One of the things I've learned from Jay Lake's blog posts ([livejournal.com profile] jaylake ), is that you can apply ideas and lessons learned from one art form and extend it into other forms.  In that spirit...

I was watching a documentary with my wife: It Might Get Loud--which, if you are a guitarist of any sort, you really should watch.  Heck even if you aren't a guitarist or musician at all I think it's a fascinating documentary.   In any case during a scene in which the three principles, that is the guitarists Jimmy Page, The Edge, and Jack Whyte are all jamming together playing slide guitar, on the song In My Time of Dying,  I noticed something.  Something that if you weren't a guitarist you might not have picked up.  Heck, perhaps even if you were it might have slipped past the eye.  (Thanks to my TiVO, I could go back and check.)  Each of the three guitarists had the slide on a different finger.  Jack had it on his pinky, Jimmy on his ring finger, and The Edge had it on his middle finger.  All three jamming together, playing the same song.  Going about it in each their own way.

There's no "right way" to play with a slide.  There's no finger you must put the slide on to play slide.  Folks just learn a certain way to do it, and that's what they use.  And that's what hit me about this.  Three virtuosos on the guitar, each knows the instrument better than most of us know our spouses.  Probably spend more time with them too.  But they each play it in their own way.  Sometimes in subtle little ways.  The lesson I took away from that scene was that there are many ways to approach the same story, the same result.  None is more right than the others.   Be wary of anyone trying to sell you on "the way" to do anything.  In fact if someone tries to tell you "the way" to write (or any other endeavor I can think of for that matter) run away. 
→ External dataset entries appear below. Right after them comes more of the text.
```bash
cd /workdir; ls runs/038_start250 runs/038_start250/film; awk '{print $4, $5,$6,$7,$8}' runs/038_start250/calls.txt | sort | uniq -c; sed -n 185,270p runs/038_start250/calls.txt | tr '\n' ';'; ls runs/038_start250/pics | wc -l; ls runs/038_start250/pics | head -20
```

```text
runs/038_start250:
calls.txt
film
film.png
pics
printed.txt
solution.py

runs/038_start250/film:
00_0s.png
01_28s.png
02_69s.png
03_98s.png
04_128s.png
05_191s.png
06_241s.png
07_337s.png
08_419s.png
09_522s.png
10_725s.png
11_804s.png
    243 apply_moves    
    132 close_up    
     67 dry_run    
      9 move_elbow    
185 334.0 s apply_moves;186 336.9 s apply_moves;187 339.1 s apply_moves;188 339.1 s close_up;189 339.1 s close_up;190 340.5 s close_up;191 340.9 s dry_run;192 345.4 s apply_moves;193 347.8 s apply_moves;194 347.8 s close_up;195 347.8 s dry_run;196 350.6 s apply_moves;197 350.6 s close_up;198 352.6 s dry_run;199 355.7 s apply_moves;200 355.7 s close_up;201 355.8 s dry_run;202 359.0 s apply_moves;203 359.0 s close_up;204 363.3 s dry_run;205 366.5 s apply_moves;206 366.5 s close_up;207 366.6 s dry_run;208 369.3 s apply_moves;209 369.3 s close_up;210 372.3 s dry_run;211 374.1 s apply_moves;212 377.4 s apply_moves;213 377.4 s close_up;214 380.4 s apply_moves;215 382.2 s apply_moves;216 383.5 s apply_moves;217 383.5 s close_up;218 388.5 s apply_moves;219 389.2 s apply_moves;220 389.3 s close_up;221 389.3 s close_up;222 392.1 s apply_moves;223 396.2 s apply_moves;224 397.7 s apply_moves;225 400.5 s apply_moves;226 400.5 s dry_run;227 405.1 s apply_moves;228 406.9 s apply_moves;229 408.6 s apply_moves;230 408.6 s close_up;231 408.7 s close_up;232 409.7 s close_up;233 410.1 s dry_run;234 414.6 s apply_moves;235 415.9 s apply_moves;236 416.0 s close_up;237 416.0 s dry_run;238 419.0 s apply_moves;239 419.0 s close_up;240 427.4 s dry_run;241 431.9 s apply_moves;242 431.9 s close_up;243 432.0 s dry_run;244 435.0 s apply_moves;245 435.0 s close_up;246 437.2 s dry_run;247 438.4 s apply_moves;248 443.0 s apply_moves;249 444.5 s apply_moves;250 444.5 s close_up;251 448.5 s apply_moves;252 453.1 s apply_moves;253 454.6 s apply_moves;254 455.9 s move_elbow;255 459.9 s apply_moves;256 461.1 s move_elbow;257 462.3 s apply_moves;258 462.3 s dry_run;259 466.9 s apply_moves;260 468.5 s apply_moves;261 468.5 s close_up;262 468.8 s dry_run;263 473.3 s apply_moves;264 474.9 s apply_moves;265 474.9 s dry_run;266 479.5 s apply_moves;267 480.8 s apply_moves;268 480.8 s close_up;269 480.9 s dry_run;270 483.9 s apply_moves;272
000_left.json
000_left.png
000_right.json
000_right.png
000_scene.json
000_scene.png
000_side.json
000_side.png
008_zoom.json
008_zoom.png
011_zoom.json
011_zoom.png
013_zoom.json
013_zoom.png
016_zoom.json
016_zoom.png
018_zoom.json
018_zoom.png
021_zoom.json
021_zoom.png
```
There's another scene where The Edge is teaching the others I Will Follow,  and he talks about finding the particular voicing he wants on chords.  (In the case of this song he's talks about the E chord)  One of the great things about playing a guitar (or many of the other strummed multi-stringed instruments) as opposed to playing, say clarinet, is that there isn't one set way to play a note.  And because you can play the same note in several ways, you can play the same chord, in various different ways.   Choice matters.  An E chord played in the most common open string position sounds different than the same notes configured differently on the guitar in other hand positions.  He talks about being very economical and careful about selecting not just the chords he wants to use, but the character those voicings of the chord will lend to the song.  He talks about getting the struggle to get the sound he can hear in his head to come out of the speaker.  Voice matters.  One of the things I'm learning about writing through editing is that the stories that stick with me the best, the ones that suck me in, more than a good plot, or intriguing world, or anything else, are the stories that have a strong voice.  Voice matters. 

Quite possibly the thing that most blew me away about this whole documentary, was watching Jimmy Page.  Of course it was enthralling to watch him show the others bits and pieces of songs throughout the film.  And the first time he picked up a guitar and just went into a song infront of the others, you could see them share a kind of gobsmacked, tacit understanding of: Holy Crap, I'm here with Jimmy Page, playing the riff to Whole Lotta Love.  No, what was amazing about watching Page during the movie was his attentiveness to the other musicians.  The music they talk about, the songs they play.  This is a man, who has forgotten more about music than most people ever learn in a lifetime.  But he's still checking out sounds, and learning.  All three of them are, of course, and you can see it in them during their discussions.  For me that was perhaps the final lesson to walk away from the film.  Masters of craft don't stop learning.  They grab every opportunity to keep learning, and striving.

Pretty well blown away by the film, as you might be able to tell.  I have to admit to feeling a bit jealous about it as well.  Writers don't typically get to jam.  Sure, we do have conferences, where we can go and discuss many of the same things that these three guys talk about during the course of the film.  Our path on the road to writing.  The influences we've had to bring us to where we are today.  Sharing snippets with each other to inspire and cross pollinate ideas.  But I miss the jam.  Sitting down with peers, where someone plucks out a riff, then its off with everyone jumping in and out as the song takes you.  Writing can be like that too, in ways, but music, by its nature, tends to be more of a group event to begin with, whereas with writing, you have to push and stretch yourself to garner those opportunities. 

Have you seen the film?   Are there lessons from other art forms that you bring with you into writing?